Une agression non provoquée, le bombardement de maternités et de centres culturels, et le déplacement forcé de millions de personnes font de la guerre en Ukraine une question morale profonde. J'ai rencontré des réfugiés ukrainiens en Pologne - des femmes et des enfants qui ne savaient pas ce qu'allait être leur vie, et si les êtres chers restés en Ukraine allaient s'en sortir. Aucune personne de conscience ne pouvait être insensible à la dévastation de ces horreurs.

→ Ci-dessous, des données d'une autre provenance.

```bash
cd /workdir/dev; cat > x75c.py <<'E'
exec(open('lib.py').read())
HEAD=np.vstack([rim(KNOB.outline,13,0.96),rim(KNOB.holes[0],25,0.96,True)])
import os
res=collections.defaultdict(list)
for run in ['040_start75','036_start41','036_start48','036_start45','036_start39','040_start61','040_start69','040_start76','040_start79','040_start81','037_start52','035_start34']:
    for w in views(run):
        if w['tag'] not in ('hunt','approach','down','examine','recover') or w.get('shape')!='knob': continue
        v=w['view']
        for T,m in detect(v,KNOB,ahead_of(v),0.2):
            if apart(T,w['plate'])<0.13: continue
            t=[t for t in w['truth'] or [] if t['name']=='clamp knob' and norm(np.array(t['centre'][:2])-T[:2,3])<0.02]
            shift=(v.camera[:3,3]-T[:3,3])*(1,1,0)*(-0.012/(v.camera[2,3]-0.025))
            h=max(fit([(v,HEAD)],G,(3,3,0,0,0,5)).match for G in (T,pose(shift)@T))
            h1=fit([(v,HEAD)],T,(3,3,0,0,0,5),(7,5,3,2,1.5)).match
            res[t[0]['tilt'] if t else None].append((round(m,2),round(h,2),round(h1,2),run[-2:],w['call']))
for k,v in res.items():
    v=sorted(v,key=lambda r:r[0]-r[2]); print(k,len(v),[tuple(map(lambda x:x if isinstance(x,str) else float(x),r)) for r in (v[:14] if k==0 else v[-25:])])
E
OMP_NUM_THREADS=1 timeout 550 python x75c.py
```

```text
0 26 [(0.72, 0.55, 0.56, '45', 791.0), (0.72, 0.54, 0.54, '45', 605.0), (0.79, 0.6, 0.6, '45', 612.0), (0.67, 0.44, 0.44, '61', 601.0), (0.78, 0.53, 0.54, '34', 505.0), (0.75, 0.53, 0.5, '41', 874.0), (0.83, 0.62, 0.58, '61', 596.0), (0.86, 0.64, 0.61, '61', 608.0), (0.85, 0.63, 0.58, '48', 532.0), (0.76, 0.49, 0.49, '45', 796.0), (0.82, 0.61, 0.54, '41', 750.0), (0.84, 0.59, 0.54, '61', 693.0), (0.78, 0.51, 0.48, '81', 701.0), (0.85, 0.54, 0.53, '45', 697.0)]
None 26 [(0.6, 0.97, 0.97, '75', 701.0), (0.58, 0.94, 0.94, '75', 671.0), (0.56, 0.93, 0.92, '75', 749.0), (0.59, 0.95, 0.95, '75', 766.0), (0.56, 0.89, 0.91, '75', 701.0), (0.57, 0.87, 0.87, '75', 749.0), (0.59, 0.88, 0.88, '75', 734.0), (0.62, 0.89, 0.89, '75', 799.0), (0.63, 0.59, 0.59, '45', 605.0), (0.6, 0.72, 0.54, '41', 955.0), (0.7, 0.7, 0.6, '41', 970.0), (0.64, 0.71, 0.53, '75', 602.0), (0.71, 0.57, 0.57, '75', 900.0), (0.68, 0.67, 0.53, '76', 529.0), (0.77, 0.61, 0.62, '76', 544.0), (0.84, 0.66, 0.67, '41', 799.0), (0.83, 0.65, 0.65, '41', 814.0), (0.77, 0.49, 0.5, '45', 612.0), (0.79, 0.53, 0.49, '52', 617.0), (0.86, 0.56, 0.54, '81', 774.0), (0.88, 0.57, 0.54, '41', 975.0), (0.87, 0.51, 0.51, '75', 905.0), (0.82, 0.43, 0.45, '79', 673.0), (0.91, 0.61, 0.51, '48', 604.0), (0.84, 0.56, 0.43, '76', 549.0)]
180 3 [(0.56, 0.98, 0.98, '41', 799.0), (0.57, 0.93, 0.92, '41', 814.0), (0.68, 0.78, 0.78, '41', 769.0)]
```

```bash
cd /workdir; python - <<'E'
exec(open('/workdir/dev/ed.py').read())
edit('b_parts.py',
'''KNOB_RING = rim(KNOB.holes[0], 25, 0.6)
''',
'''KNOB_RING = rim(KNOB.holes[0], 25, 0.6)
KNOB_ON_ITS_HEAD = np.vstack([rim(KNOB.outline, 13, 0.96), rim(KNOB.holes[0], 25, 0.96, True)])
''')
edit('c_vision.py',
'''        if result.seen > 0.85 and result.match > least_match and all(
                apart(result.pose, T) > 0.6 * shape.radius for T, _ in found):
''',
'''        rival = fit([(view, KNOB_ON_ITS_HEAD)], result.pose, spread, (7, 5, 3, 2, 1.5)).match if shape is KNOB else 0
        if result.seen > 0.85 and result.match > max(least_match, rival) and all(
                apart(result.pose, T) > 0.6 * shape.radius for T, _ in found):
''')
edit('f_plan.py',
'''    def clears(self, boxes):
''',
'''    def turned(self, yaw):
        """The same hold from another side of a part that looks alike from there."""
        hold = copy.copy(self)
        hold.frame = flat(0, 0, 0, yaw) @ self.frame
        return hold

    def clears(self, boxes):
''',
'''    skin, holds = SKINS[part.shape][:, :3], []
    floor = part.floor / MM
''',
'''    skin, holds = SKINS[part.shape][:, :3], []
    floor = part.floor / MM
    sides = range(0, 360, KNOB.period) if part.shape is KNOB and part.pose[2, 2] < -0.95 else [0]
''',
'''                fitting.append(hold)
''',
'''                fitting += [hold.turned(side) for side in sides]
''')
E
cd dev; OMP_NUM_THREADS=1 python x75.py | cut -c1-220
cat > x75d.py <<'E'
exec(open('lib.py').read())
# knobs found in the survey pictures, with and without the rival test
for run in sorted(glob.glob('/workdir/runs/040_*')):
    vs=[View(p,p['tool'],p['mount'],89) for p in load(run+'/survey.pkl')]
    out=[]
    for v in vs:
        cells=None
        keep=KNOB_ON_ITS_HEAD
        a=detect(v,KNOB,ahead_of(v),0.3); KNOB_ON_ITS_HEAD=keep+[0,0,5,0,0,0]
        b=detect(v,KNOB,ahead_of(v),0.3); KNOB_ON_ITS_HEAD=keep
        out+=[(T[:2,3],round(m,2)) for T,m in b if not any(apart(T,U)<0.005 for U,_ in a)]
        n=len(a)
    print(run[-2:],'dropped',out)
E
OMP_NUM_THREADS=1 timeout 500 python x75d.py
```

Soutenir l'Ukraine en cette heure de détresse n'est pas seulement la bonne chose à faire. Il est dans notre intérêt national vital de garantir une Europe pacifique et stable et de faire comprendre que la force ne fait pas le droit. Si la Russie ne paie pas un lourd tribut pour ses actions, elle enverra un message à d'autres agresseurs potentiels leur indiquant qu'ils peuvent eux aussi s'emparer de territoires et soumettre d'autres pays. Elle mettra en danger la survie d'autres démocraties pacifiques. Et elle pourrait marquer la fin de l'ordre international fondé sur des règles et ouvrir la porte à des agressions ailleurs, avec des conséquences catastrophiques dans le monde entier.

Je sais que de nombreuses personnes dans le monde sont préoccupées par l'utilisation d'armes nucléaires. Nous ne voyons actuellement aucune indication que la Russie ait l'intention d'utiliser des armes nucléaires en Ukraine, bien que la rhétorique occasionnelle de la Russie visant à agiter le sabre nucléaire soit en soi dangereuse et extrêmement irresponsable. Soyons clairs : toute utilisation d'armes nucléaires dans ce conflit, quelle que soit son ampleur, serait totalement inacceptable pour nous comme pour le reste du monde et entraînerait de graves conséquences.

Les Américains maintiendront le cap avec le peuple ukrainien car nous comprenons que la liberté n'est pas gratuite. C'est ce que nous avons toujours fait lorsque les ennemis de la liberté cherchent à intimider et à opprimer des innocents, et c'est ce que nous faisons maintenant. Vladimir Poutine ne s'attendait pas à ce degré d'unité ni à la force de notre réponse. Il s'est trompé. S'il s'attend à ce que nous vacillions ou nous fracturions dans les mois à venir, il se trompe également."